3 years / 5 years / 10 years / All available. Controls the slice of daily returns used for mean/covariance estimation.

Single-position cap

25% / 40% / 60% / no cap. Default 40% — matches typical IPS-driven concentration limits.

Asset-class minimums and maximums

Per-class lower and upper bounds for equity, fixed income, alts, and cash. Leave blank for no constraint. Useful for IPS-coupled optimization and conservative or growth-tilted mandates.

Solver mode

Toggle between exact analytical QP (default) and sampled-only mode. The sampled mode can be useful for fast offline demos or when the API endpoint is unavailable.

10 Diagnostics & Transparency

Every render produces a diagnostics line below the controls panel. It is intentionally verbose — a CFA reviewer should be able to reproduce or stress-test what's running without guesswork.

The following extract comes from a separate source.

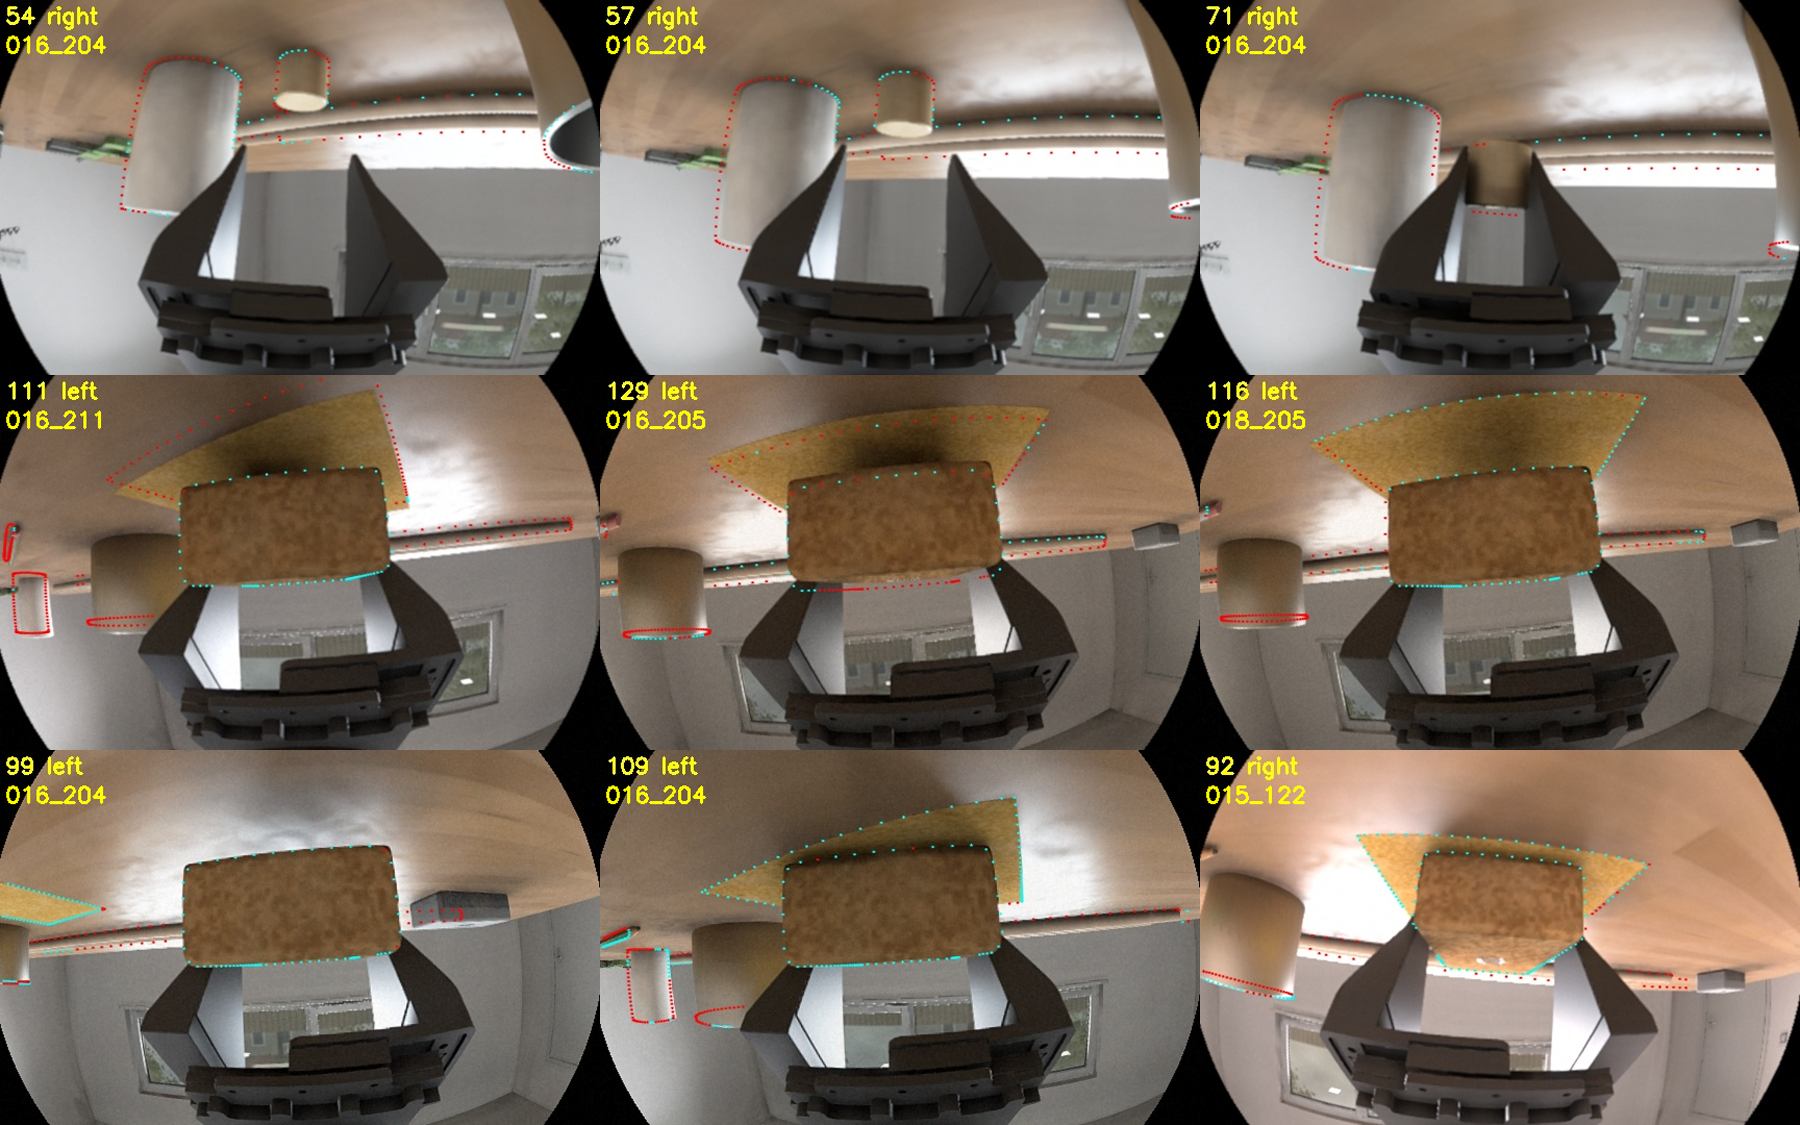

Analytical (QP) · Window: 5.0y (1260d) · Cov shrinkage (Ledoit-Wolf): 18% · Mean shrinkage: 50% to JPM prior · 73% of samples passed constraints

Field reference

11 Limitations

We list these explicitly because every quantitative model has them, and a methodology sheet that doesn't list them isn't really a methodology sheet.

Tax and transaction costs are not modeled
Realized capital gains, wash-sale rules, bid-ask spreads, commissions, and ETF tracking differences are all ignored. The recommended reweights are frictionless mathematical optima, not after-tax recommendations. For taxable accounts, a meaningful portion of the projected return improvement may be eroded by realized gains taxes. The advisor must apply judgment.
Returns are assumed IID
Daily returns are treated as independent and identically distributed when annualized (multiply mean by 252, vol by √252). Real returns exhibit volatility clustering, fat tails, and serial correlation — particularly during regime shifts. Annualized volatility from this method understates tail risk.
No multi-factor risk model
We compute asset-class tilt (equity / fixed / alts / cash) but do not currently decompose portfolios into Fama-French / Barra-style risk factors (market, size, value, momentum, profitability, investment). A multi-factor regression endpoint is planned (see Roadmap).
No robust optimization
We do not currently apply Michaud resampling, worst-case ellipsoidal optimization, or scenario-based stress testing. Our shrinkage estimators tame the input noise, but they do not replace robust optimization for use cases where input uncertainty is dominant (e.g. very short return histories, illiquid assets).
Tolerance bands can widen silently
If no sample within ±2% volatility (or ±1% return) clears the current portfolio, we widen to ±4% / ±2% and surface a small badge on the affected target card. Read the badge — a widened band means "Same Risk" or "Same Return" is loose for this portfolio.
Sample window matters
Use the History Window control to test sensitivity. If the frontier shifts substantially between a 3-year and 10-year window, the inputs are noisier than the model can fully compensate for, and the recommendations should be treated as directional rather than precise.